Intel and graphics cards: a postponement of the launch of the ARC generation to the second quarter of 2022?

Written by Guillaume
Publication date: {{ dayjs(1641834041*1000).local().format("L").toString()}}
Follow us
This article is an automatic translation

Discreetly, Intel has modified all its official pages related in some way to the release of ARC Alchemist graphics cards.

Last August, after months of rumors, Intel had finally made official its return to the graphics card scene, more than ten years after the cancellation of the Larrabee project. A return that should take the form of a sequence over several generations / several years through a wide range already called Intel ARC. The first stone - ARC Alchemist - had been announced for the first quarter of 2022 and things were to evolve year after year: ARC Battlemage in 2023, ARC Celestial in 2024 and ARC Druid in 2025.

A multi-year plan that already seems to have some setbacks. In a very discreet way, without informing the press or publishing any report, Intel has indeed updated all its official pages related to ARC Alchemist. Until the very beginning of the year, just a few days ago, we could read that ARC Alchemist was scheduled for release in the " first quarter of 2022 " or " Q1 2022 " as the English-speaking world likes to call it.

In the space of a few days, Intel removed all these mentions and replaced them with a much more vague " 2022 ". To see for yourself, just go to the official ARC Alchemist site and compare what you see there today with what theInternet Web Archive has saved about the very beginning of 2022.

Since Intel has not communicated about this change in schedule, there is obviously no question of having any explanation from the American manufacturer.
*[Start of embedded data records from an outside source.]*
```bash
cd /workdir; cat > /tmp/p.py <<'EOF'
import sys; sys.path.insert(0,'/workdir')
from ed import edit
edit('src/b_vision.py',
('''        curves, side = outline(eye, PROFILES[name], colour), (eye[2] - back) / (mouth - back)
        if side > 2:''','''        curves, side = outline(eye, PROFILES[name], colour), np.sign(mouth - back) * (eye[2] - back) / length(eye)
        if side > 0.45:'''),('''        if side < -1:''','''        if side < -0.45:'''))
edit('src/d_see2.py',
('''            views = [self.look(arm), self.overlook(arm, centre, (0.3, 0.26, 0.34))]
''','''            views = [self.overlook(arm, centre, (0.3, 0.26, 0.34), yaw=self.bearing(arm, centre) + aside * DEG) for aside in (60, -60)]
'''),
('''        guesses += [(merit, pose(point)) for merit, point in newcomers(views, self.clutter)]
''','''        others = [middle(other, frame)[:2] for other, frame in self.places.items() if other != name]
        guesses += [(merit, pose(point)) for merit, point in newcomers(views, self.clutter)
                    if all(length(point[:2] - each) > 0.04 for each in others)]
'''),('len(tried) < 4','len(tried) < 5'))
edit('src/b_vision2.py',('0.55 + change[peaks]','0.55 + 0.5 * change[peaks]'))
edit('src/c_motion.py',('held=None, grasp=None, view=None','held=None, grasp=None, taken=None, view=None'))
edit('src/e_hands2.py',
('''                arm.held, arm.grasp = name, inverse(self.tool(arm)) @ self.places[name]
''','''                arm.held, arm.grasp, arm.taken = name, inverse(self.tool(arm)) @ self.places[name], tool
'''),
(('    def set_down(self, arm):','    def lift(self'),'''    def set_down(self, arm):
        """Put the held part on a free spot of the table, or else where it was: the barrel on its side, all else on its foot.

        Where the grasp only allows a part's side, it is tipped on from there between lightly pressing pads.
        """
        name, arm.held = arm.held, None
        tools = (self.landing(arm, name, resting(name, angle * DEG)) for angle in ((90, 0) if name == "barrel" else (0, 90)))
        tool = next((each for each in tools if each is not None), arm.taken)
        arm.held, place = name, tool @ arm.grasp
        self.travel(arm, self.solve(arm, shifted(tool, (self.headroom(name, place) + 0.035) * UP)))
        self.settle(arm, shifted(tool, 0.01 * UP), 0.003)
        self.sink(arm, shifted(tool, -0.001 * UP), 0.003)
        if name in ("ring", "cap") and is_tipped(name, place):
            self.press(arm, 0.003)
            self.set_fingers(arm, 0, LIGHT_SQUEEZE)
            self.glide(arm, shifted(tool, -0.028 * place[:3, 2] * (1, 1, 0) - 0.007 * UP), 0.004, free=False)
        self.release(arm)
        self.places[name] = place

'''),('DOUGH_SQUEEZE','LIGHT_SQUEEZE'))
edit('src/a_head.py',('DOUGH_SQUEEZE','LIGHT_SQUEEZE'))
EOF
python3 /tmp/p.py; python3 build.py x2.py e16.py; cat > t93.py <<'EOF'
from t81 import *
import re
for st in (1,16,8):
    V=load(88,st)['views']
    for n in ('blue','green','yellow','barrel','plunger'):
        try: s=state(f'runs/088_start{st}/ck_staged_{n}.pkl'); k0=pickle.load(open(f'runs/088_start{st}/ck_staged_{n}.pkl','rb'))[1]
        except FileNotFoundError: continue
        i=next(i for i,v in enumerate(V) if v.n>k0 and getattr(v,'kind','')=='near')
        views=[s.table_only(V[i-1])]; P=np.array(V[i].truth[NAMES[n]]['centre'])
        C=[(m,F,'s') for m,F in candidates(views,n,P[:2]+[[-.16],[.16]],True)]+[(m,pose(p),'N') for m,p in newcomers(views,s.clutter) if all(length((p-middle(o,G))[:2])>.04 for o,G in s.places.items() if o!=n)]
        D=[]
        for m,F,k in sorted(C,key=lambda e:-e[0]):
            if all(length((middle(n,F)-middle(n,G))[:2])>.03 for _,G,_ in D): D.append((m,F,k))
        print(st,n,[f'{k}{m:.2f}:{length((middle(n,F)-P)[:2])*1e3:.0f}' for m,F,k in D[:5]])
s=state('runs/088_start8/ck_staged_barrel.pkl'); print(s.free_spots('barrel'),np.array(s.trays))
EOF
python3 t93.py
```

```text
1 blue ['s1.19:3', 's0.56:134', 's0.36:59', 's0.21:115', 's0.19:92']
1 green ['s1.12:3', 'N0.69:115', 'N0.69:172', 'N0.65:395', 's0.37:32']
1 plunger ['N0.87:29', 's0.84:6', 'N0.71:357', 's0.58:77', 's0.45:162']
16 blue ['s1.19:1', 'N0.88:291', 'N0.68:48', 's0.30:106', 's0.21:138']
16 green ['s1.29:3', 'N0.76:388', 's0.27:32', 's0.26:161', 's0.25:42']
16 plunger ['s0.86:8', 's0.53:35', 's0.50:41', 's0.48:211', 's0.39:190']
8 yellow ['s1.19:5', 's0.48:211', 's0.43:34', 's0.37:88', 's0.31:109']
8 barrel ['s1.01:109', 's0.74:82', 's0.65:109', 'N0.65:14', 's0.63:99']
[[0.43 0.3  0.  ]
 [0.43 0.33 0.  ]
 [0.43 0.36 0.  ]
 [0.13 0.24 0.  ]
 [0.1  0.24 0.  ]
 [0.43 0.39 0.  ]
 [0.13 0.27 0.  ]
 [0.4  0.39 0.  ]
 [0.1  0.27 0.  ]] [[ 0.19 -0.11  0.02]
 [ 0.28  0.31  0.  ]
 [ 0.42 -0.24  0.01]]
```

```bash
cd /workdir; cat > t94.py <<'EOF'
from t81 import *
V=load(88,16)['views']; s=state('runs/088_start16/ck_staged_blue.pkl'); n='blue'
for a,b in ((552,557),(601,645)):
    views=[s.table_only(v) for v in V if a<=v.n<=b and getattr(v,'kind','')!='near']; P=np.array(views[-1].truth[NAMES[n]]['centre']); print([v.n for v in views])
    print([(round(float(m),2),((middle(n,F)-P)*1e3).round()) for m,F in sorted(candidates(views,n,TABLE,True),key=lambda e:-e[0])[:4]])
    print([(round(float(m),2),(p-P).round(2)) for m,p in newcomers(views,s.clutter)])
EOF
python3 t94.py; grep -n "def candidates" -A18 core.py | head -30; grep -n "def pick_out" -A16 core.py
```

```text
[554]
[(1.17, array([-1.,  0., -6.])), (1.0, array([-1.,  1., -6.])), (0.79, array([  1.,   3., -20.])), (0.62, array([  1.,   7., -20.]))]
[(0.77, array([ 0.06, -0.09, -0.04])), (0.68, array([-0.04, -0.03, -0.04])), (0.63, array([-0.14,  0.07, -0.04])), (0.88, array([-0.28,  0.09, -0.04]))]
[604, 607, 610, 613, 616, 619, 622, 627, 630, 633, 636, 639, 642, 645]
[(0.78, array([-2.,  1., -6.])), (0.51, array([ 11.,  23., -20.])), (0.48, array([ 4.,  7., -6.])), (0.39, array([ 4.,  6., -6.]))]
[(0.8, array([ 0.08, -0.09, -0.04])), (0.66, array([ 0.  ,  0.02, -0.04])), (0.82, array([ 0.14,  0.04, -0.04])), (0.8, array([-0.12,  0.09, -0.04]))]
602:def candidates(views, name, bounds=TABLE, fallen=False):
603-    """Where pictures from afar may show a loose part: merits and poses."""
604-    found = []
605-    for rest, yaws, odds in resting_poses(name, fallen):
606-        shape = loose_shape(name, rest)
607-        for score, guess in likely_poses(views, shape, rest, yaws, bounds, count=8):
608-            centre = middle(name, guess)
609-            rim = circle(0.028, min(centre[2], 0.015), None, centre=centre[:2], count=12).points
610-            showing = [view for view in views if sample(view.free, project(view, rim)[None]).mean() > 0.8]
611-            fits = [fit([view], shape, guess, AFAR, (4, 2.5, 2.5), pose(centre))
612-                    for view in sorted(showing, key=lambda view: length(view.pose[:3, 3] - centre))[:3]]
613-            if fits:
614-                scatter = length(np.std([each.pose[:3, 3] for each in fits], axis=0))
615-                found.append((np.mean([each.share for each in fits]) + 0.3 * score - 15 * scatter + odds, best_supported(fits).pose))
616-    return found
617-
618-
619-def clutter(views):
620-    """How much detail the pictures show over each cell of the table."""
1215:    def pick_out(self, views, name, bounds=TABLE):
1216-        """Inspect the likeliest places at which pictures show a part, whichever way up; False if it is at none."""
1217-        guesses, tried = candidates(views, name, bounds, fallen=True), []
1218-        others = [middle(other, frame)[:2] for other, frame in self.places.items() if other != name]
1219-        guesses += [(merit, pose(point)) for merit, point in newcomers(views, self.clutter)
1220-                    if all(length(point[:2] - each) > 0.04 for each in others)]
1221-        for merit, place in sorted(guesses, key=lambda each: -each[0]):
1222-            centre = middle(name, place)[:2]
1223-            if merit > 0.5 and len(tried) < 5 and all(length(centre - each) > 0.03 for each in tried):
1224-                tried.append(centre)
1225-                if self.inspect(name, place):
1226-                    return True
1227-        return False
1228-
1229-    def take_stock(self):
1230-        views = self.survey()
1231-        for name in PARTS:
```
On this subject, we can even say that Intel's communication is, at best, confused and, at worst, catastrophic. It seems clear that it intends to distribute its first GPUs in more than fifteen years during the year 2022, but the question of the window seems much more delicate. Some sources mention Intel's desire to have large stocks in order to avoid being in the same situation as AMD / NVIDIA whose graphics cards are very difficult to find.

Others mention the possibility of a release in several waves as it was the case with the new generation of processors - Alder Lake - with a first launch last November before a second wave this month. It could then be that, on the graphics card side, Intel will first release entry-level GPUs for the laptop market. Only later on, it would turn to desktop machines and gamers with more high-end GPUs. Of course, all this is conditional, but the announcement of an Intel event called VISION on May 10 seems to confirm this second hypothesis.